A break with history
The federal government has long run large deficits during recessions, when layoffs and bankruptcies lead to lower tax revenues, and spending on unemployment insurance and other aid programs rises. In recent crises, Congress has also authorized billions of dollars in tax cuts and direct assistance to help prop up the economy and provide support to households and businesses.
The response to the 2008 financial crisis — which included a huge bailout to the country’s biggest banks and the auto industry — added hundreds of billions of dollars to the federal debt. The response to the pandemic was even larger: about $5 trillion from the government that took the form of expanded unemployment benefits, checks to households, support for small businesses and other programs.

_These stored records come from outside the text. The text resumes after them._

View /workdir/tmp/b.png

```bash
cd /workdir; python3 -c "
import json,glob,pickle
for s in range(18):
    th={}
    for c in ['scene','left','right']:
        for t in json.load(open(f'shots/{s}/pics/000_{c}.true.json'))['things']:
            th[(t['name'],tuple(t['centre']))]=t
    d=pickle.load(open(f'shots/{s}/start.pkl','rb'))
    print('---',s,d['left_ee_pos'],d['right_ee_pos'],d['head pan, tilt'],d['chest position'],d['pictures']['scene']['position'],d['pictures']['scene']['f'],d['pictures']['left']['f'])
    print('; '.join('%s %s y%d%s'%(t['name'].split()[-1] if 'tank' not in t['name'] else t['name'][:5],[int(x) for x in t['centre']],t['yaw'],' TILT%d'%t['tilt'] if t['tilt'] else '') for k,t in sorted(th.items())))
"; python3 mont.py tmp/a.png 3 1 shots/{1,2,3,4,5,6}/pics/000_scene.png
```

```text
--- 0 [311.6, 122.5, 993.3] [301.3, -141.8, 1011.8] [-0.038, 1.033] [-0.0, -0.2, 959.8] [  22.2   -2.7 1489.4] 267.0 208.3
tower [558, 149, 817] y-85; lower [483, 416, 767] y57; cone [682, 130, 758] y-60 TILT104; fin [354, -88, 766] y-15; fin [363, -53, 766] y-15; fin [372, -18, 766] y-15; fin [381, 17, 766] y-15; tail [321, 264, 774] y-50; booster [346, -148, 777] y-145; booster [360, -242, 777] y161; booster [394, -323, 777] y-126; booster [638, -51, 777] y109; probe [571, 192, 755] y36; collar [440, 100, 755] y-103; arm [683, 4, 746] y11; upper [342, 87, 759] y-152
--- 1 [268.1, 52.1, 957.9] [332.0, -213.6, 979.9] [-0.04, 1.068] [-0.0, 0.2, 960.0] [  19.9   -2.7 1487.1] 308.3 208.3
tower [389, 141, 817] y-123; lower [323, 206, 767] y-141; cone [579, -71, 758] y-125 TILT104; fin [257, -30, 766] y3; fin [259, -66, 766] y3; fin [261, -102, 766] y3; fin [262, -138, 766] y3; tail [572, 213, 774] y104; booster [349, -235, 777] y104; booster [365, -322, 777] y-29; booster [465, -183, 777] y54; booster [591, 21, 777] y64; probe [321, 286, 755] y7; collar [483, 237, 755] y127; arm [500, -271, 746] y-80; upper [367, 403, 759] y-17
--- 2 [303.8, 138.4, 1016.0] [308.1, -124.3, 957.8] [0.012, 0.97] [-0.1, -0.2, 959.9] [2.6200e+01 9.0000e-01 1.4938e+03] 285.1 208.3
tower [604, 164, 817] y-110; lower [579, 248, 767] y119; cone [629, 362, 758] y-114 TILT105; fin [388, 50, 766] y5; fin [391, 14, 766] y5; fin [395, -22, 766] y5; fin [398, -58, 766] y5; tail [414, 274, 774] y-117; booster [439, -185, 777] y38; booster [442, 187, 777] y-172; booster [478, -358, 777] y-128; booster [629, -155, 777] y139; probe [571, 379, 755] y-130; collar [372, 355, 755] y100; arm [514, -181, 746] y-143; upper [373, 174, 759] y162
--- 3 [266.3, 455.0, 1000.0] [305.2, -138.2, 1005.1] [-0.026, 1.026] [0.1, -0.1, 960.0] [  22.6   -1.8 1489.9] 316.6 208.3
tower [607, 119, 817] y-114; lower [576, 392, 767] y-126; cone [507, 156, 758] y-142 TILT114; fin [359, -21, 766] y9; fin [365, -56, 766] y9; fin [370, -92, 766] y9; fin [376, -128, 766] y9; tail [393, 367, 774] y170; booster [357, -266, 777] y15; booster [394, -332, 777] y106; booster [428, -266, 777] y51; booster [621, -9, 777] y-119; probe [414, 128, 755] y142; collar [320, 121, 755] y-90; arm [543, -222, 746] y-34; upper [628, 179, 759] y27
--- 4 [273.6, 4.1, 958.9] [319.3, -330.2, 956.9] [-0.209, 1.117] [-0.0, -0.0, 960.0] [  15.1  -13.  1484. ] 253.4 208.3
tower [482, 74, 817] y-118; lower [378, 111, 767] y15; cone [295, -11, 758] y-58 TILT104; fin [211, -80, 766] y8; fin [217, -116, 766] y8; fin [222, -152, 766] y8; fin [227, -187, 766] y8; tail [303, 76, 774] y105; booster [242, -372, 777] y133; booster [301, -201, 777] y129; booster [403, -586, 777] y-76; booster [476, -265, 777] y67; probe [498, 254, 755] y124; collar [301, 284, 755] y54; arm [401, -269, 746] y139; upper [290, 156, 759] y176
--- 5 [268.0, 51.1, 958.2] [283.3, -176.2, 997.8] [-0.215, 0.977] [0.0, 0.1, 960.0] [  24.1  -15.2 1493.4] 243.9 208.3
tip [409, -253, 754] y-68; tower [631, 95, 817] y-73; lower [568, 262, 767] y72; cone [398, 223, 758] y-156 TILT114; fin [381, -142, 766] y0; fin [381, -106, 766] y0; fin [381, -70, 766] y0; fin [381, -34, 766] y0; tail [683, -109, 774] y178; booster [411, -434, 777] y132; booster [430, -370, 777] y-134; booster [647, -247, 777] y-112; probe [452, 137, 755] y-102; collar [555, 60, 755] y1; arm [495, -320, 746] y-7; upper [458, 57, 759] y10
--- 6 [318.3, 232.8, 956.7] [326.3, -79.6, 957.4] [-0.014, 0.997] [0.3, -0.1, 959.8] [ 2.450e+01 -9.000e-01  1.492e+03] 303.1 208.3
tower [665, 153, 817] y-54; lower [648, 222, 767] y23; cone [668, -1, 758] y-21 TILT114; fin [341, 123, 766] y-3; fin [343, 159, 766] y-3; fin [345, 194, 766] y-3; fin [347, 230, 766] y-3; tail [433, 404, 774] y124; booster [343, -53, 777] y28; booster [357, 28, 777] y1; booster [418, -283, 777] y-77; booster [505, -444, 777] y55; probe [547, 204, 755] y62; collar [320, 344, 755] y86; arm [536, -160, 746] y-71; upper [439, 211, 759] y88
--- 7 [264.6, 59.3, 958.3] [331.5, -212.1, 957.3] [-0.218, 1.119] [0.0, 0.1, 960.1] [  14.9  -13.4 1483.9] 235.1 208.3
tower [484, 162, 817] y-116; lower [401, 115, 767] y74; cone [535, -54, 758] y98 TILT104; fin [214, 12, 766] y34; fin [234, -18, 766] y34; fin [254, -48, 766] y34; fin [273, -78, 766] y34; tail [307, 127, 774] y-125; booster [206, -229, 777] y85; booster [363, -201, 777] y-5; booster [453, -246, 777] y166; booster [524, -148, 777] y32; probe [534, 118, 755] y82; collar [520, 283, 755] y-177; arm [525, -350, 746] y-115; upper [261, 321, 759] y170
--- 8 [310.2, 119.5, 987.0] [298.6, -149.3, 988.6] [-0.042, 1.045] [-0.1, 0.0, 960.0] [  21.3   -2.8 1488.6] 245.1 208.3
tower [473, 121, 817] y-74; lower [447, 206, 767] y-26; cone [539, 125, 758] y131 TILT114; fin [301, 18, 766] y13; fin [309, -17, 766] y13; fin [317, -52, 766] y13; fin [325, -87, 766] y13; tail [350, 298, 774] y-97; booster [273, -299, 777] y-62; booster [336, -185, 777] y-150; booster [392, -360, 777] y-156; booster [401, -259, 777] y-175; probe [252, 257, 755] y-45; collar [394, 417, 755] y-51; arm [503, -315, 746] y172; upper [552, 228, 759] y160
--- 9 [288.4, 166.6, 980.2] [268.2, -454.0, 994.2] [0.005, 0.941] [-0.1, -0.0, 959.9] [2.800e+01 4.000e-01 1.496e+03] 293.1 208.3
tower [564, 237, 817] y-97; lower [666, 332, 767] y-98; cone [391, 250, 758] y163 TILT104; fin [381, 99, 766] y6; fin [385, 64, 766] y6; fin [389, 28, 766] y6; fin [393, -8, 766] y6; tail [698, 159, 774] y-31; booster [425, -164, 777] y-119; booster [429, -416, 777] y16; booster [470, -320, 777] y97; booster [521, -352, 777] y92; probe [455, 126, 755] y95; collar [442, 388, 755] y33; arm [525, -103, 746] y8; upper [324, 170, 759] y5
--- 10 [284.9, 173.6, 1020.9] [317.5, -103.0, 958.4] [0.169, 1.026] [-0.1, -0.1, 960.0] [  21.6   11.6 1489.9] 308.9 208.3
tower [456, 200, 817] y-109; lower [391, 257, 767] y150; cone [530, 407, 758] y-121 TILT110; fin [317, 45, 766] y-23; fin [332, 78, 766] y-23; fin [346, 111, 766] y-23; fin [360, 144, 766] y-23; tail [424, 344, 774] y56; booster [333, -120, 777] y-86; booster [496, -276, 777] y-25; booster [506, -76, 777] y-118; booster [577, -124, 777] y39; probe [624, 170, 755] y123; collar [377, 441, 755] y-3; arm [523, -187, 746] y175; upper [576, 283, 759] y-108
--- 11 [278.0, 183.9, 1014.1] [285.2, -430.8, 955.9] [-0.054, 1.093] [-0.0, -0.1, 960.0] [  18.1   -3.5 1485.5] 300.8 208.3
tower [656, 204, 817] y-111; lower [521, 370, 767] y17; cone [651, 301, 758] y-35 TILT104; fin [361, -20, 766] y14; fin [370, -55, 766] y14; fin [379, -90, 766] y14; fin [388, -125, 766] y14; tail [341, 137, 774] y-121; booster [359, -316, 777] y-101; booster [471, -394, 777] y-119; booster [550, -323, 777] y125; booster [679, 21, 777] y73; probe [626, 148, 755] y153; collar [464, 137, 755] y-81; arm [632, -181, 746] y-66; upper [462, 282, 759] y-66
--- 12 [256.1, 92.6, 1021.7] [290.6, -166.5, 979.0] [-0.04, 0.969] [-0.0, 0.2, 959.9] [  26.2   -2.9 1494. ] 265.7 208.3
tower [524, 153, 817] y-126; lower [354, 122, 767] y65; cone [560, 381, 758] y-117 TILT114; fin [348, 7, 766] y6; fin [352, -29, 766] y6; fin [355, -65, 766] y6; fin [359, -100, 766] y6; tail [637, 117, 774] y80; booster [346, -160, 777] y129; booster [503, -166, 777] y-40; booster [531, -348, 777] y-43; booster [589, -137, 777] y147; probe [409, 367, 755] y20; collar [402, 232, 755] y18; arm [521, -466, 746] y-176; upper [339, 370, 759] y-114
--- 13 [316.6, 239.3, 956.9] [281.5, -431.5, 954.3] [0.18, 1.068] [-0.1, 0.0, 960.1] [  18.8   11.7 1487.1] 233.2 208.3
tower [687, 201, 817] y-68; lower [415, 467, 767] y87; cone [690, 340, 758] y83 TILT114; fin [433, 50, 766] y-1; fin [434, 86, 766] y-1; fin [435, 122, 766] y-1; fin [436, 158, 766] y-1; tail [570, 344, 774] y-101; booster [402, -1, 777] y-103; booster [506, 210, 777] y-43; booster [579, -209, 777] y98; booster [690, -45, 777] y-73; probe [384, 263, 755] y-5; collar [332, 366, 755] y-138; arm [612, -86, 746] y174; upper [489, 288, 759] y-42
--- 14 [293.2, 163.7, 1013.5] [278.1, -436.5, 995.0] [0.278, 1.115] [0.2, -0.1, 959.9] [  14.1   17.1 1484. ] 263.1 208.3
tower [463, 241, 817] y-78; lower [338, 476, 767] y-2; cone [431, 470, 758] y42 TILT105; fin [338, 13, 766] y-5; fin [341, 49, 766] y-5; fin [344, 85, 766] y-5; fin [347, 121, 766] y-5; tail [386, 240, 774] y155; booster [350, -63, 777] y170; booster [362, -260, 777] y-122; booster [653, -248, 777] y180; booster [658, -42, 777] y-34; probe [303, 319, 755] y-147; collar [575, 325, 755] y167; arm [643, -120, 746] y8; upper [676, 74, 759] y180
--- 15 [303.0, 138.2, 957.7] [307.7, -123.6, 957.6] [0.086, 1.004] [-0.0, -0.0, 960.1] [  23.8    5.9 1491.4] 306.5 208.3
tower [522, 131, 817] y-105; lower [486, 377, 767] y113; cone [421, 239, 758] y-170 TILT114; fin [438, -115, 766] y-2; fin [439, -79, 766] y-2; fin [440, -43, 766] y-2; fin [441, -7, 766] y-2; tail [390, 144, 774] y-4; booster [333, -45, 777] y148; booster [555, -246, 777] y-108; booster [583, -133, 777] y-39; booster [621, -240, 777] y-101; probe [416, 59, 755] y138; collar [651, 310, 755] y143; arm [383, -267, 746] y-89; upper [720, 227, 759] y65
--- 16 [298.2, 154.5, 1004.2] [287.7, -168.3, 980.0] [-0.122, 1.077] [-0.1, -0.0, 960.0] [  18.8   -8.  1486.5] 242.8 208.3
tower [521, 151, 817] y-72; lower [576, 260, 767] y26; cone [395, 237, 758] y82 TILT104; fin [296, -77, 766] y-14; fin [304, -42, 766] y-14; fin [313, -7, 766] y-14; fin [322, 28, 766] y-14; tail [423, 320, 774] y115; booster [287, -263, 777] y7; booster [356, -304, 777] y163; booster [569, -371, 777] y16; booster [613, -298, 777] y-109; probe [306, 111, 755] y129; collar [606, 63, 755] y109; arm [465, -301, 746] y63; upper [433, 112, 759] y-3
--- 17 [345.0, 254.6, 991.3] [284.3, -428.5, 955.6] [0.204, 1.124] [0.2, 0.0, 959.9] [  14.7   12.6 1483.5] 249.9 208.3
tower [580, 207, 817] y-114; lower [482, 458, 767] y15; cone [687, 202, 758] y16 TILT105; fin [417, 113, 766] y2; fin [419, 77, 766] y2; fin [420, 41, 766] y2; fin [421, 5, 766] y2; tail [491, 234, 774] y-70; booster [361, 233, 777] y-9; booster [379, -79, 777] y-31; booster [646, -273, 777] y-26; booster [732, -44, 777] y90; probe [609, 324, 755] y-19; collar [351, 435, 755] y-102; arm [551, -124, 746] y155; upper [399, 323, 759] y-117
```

In past decades, however, periods of big deficits were followed by periods of relative frugality. President Ronald Reagan oversaw a huge tax cut early in his term, when the country was undergoing a severe recession. But he signed a large tax increase later in his term, once the economy was on more stable footing. Clinton, working with a Republican-controlled Congress, balanced the federal budget during the economic boom late in his tenure.
More recently, deficits have grown in good times and bad. Trump oversaw a huge, deficit-financed tax cut in 2017 despite an economy that was strong by most measures. President Joe Biden continued to run large deficits even after the pandemic crisis had passed, although he proposed budgets that would have, at least in theory, reduced the deficit in future years. And now Trump and the Republican-controlled Congress are poised to add trillions to the debt.
In a paper published last year, two economists at the University of California, Berkeley, found that in past decades, when projections of future deficits rose, Congress responded by cutting spending, raising taxes or both.
Not anymore.
“The only thing they seem to agree on is not to do anything painful,” said Alan J. Auerbach, one of the paper’s authors.